Avec "California Dreamin", Pénélope Bagieu signe un très beau roman graphique consacré à Cass Elliot, la chanteuse du groupe des années 60 The Mamas & the Papas, morte à 32 ans en 1974. Pénélope Bagieu nous dit tout sur ce projet auquel elle a consacré deux années de sa vie, et qui révèle, même s'il est entièrement en noir et blanc, de nouvelles couleurs à sa palette d'auteure de BD talentueuse.
Article rédigé par Laurence Houot
France Télévisions - Rédaction Culture
Publié Mis à jour
Temps de lecture : 10 min
Pénélope Bagieu devant les dessins de son dernier album "California dreamin'"  (Gallimard), exposés à la galerie Barbier & Mathon
 (Laurence Houot / Culturebox)

Dans l'espace blanc de la galerie Barbier & Mathon à Paris dans le 9e arrondissement, où sont exposés les dessins au crayon de son dernier album, c'est elle qui donne la couleur : belle chevelure rousse et bouche bien rouge. Pénélope Bagieu, déjà occupée avec une paire de journalistes parle avec enthousiasme de … BD : "Zaï zaï zaï, zaï, de Fabcaro, c'est à hurler de rire. C'est le truc le plus drôle que j'ai lu ces derniers temps".
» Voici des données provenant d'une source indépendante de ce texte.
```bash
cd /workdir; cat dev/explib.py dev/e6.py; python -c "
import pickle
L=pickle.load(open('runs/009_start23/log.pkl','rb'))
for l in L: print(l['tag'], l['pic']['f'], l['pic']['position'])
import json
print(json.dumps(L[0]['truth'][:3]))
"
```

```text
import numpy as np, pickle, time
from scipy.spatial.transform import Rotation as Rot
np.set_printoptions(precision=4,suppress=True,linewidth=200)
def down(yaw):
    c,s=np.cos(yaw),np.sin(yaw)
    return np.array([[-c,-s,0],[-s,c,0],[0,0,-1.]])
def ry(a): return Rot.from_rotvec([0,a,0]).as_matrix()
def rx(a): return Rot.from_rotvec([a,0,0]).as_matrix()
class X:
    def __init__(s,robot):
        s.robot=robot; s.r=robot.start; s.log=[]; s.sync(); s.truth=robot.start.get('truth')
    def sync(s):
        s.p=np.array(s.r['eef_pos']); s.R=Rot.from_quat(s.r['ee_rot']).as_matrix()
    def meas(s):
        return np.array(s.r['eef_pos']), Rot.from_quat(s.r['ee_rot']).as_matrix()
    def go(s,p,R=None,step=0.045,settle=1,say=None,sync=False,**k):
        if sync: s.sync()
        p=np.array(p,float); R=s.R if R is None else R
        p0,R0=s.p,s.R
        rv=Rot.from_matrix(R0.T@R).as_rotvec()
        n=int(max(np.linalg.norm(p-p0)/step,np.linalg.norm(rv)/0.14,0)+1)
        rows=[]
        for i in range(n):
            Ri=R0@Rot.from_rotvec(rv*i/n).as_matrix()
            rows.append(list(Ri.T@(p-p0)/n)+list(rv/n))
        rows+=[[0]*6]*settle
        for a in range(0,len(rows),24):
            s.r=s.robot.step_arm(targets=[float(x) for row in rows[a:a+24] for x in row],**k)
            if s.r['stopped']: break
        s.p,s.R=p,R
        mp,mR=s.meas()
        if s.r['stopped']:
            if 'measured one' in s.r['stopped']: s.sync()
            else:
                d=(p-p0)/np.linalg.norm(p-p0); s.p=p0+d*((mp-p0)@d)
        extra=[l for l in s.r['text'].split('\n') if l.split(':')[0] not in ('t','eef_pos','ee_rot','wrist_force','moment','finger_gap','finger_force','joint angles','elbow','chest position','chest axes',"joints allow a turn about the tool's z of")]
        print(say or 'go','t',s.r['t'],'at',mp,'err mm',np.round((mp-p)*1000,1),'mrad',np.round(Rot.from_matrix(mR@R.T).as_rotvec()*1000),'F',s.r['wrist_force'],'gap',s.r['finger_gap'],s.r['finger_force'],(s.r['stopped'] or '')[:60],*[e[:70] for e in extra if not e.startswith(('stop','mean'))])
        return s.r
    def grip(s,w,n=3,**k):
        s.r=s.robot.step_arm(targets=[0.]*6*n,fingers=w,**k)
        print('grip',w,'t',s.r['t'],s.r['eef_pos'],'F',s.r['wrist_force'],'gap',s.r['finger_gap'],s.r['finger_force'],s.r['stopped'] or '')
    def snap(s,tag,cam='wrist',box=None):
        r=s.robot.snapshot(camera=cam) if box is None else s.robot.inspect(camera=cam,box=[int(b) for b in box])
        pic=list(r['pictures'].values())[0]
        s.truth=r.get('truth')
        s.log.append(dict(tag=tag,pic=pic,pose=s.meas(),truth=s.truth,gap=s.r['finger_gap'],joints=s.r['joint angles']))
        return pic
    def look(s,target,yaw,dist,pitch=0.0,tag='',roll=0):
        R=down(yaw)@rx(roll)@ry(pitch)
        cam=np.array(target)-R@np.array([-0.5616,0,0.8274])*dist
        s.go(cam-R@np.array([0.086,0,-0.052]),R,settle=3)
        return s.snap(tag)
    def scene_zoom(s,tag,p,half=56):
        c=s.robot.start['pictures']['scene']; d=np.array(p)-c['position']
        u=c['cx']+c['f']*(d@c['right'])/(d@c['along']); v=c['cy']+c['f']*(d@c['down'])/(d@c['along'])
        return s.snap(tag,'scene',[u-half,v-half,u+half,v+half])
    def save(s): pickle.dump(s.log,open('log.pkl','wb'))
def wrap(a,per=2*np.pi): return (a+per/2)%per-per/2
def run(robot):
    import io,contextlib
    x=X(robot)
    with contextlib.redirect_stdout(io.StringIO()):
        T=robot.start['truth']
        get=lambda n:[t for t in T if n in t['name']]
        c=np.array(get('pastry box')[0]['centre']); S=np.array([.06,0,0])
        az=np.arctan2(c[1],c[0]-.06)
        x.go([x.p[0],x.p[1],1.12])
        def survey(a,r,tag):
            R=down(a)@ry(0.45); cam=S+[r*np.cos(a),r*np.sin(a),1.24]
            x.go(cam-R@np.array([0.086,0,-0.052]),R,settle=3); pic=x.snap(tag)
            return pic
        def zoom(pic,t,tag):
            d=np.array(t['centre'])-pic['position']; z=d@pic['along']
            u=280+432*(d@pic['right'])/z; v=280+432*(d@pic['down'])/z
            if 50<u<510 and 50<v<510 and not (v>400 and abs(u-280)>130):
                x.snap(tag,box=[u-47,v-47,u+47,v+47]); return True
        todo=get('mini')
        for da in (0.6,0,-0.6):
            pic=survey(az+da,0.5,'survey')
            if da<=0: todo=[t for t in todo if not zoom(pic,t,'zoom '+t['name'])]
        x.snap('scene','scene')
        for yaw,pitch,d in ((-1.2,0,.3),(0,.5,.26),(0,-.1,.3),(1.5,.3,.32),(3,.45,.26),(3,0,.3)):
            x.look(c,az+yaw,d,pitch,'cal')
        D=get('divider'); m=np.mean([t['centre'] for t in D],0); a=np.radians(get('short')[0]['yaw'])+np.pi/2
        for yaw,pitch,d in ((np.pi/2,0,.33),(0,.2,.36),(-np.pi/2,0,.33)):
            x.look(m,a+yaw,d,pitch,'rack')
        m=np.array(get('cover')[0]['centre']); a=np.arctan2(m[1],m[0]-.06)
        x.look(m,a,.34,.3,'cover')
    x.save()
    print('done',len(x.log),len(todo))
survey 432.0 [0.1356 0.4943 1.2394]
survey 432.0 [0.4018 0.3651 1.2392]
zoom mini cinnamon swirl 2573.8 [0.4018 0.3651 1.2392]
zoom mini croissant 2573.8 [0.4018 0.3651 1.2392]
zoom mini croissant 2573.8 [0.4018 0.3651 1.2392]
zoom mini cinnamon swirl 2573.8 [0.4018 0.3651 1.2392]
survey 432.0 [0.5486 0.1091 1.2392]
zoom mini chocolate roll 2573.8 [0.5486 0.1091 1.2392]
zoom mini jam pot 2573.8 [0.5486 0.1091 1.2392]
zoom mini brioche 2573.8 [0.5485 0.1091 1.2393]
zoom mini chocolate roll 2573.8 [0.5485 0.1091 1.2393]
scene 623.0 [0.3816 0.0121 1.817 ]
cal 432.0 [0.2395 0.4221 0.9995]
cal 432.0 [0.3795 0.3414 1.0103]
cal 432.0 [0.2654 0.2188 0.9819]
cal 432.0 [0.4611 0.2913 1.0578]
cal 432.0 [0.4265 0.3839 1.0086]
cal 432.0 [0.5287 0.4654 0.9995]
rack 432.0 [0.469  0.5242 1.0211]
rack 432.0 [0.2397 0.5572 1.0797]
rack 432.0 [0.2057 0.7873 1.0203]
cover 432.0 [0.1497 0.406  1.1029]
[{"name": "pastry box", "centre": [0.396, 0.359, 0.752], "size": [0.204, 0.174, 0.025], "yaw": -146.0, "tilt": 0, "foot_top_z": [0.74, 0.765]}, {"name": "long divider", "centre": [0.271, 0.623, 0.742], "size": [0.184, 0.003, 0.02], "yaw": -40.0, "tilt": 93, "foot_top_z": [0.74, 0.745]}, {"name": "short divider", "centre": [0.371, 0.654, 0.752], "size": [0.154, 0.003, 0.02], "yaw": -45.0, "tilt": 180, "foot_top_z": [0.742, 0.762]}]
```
Pénélope Bagieu est une passionnée, intarissable sur la BD et sur bien d'autres sujets encore…Mais aujourd'hui c'est pour son dernier album qu'on la rencontre : "California dreamin'" (Gallimard), un roman graphique composé en noir et blanc, qui raconte l'histoire d'une personnalité étonnante : Cass Elliot, chanteuse du groupe des années 60 The Mamas & the Papas, auteurs entre autres du tube qui a donné le titre à son album.

 
Ellen Cohen grandit à Baltimore. Son père tient une épicerie cacher, "ce qui n'était pas une si bonne idée vu qu'il n'y a pas d'autres juifs que nous à Baltimore". Avant de rencontrer son père, la mère d'Ellen était chanteuse dans un groupe de jazz. A la maison, on écoute de l'opéra, et on chante. Alors c'est décidé, quand elle sera grande, Ellen sera une star… L'album Pénélope Bagieu raconte le chemin que parcourt celle qui deviendra Cass Elliot, "Mama Cass", pour réaliser son rêve, de son enfance jusqu'à la sortie de "California dreamin", le tube du groupe The Mamas & the papas qui a lancé sa carrière.

Un trait jaillissant

Pour dessiner le portrait de cette attachante, drôle et excentrique personnalité, Pénélope Bagieu a choisi de donner la parole aux proches de la chanteuse, sa famille, ses amis, et aussi ceux qui ne l'aimaient pas. Le personnage se construit donc par couches successives, au fil des chapitres, chacun consacré à un témoignage, à un point de vue sur la femme et la chanteuse.
 
Sur la forme, la dessinatrice, habituée à la couleur, a cette fois fait le choix du noir et blanc : toute l'histoire est dessinée au crayon de papier, et sans gomme. Un trait jaillissant, donc, qui donne à l'album une magnifique vivacité, des personnages hyper expressifs, et des décors d'une profondeur étonnante, au point qu'on reconstruit mentalement les couleurs, si vives, de l'époque, et qu'on entend la musique s'envoler des pages.
 
Bref, un album très réussi, qui révèle une expression nouvelle de la dessinatrice de "Joséphine", à la fois plus "lâchée", plus mûre et plus profonde (mais toujours drôle). Pénélope Bagieu nous dit tout sur ce qui a motivé ce projet et comment elle l'a réalisé.


INTERVIEW

Pénélope Bagieu
 (Laurence Houot / Culturebox)
Comment vous est venue l'envie de raconter l'histoire de Cass Elliot ?
En fait je passe mon temps à croiser dans la vie ou dans mes lectures (biographies ou autres) des personnages dont je me dis tiens ça ferait une super histoire. Parmi ces milliers de personnages il y avait Cass Elliot, et j'en parlais tout le temps. En général quand je saoule tout le monde avec un truc, c'est un signe. C'est que c'est un bon sujet pour une histoire. Ensuite la question est : comment raconter cette histoire sans que ça m'ennuie, parce que c'est long à faire une BD. Il faut trouver un sujet avec lequel on ne va pas s'emmerder pendant deux ans !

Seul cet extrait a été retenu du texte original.